Rather than putting a blanket block on everything, the browser keeps a list of sites the user has clicked to play a video previously and excludes them from the practice. This means sites like YouTube that use autoplay effectively won’t be impacted. It’s a simple but effective way to block only the most annoying content. By default, the browser will autoplay videos with audio on just 1,000 popular sites. As your browsing history accumulates, it will tailor more to your preference. “As you teach Chrome, you may find that you need to click ‘play’ every now and then, but overall the new policy blocks about half of unwanted autoplays, so you will have fewer surprises and less unwanted noise when you first arrive at a website.” said Google product manager John Pallett.

Chrome 64 Blocking

Autoplay audio blocking was first introduced in Chrome 64. However, the feature simply let users permanently mute a website’s audio. That’s quite cumbersome and does little if you visit a lot of new sites.
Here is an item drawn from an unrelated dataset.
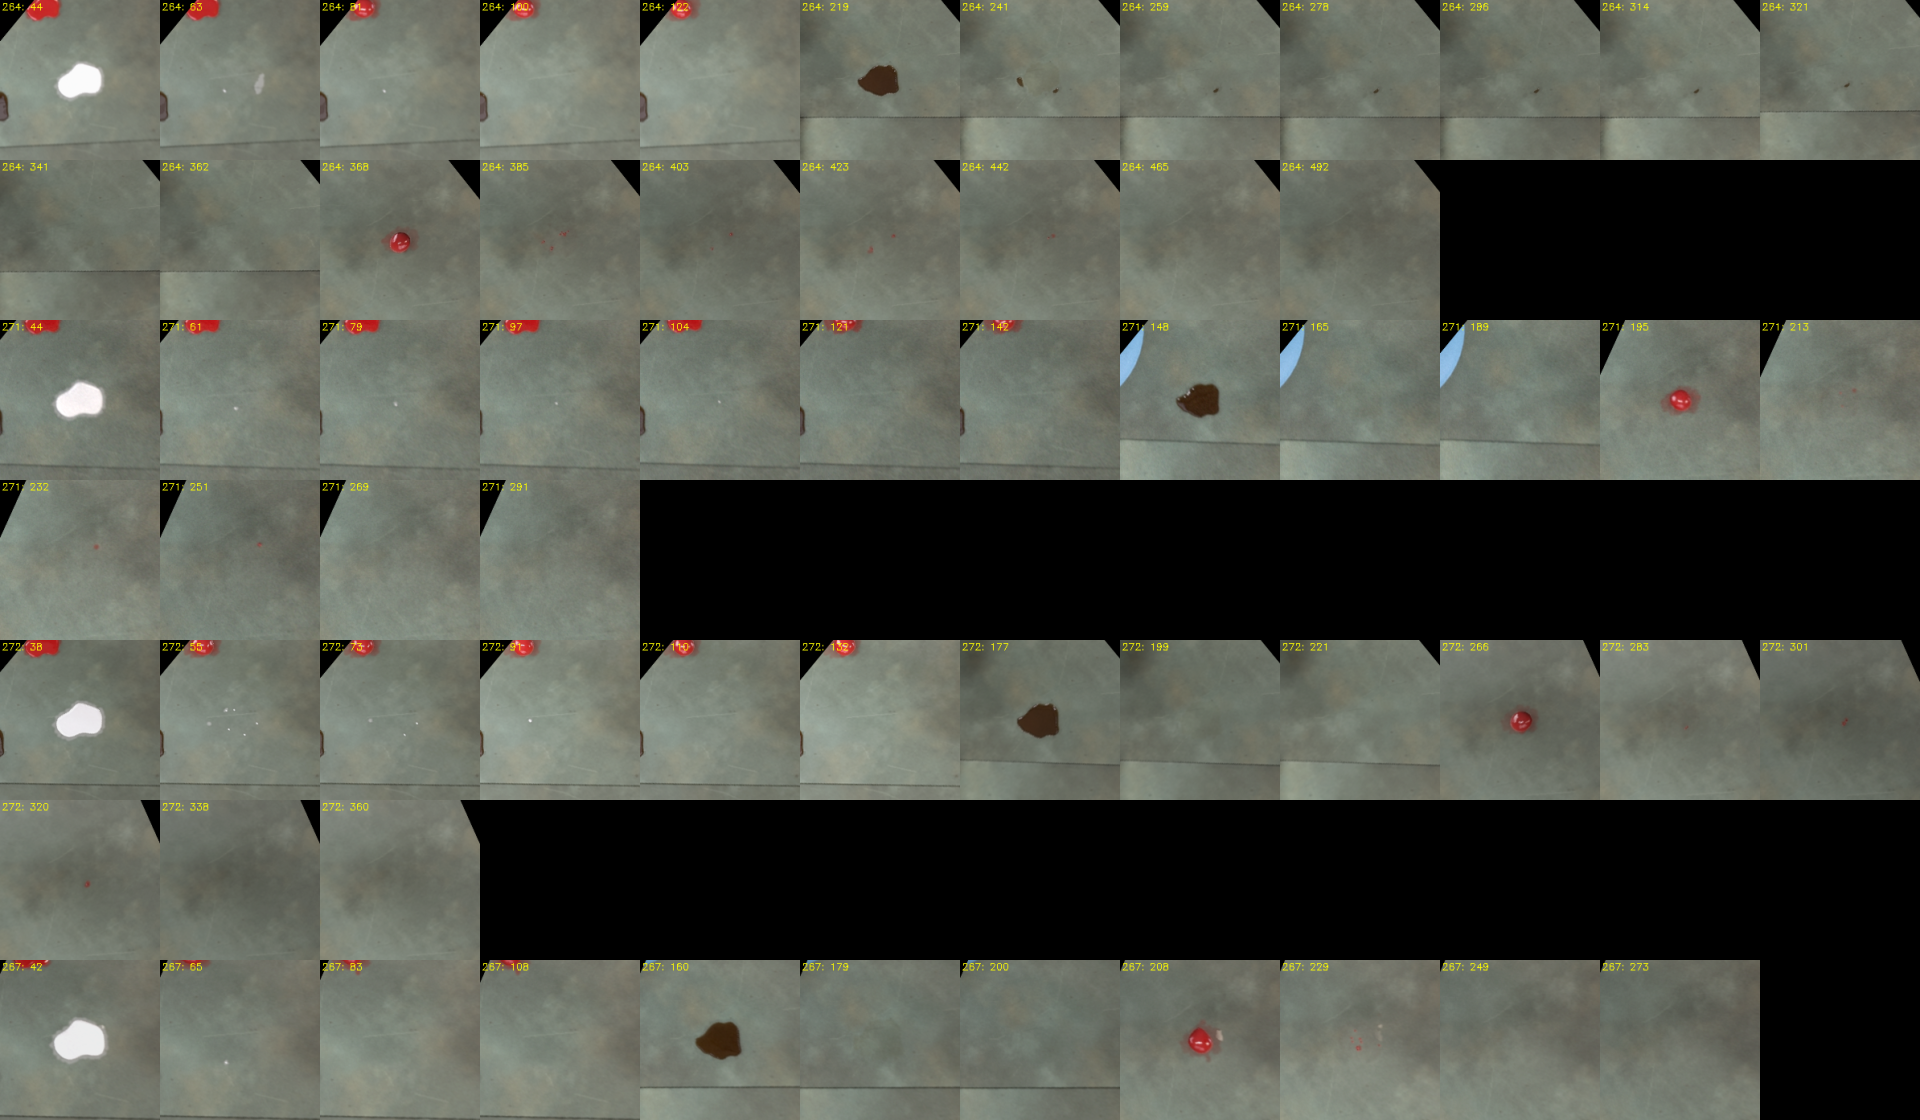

The new iteration should gel better with Chrome 64’s other additions, which included a better pop-up blocker, the removal of fake download buttons, and malicious auto-directs. Together, the features should make Chrome one of the least annoying apps to browse with. In my testing, the feature has worked well, though it’s still not the far-reaching solution some were hoping for. The feature doesn’t block video from playing entirely once you click on a webpage, it just mutes the audio. This means news sites can still burn through your bandwidth and slow down your connection. Unfortunately, Google is somewhat limited due to the use of HTML5 video to replace cumbersome GIFs. Even so, it would be nice to have the option there.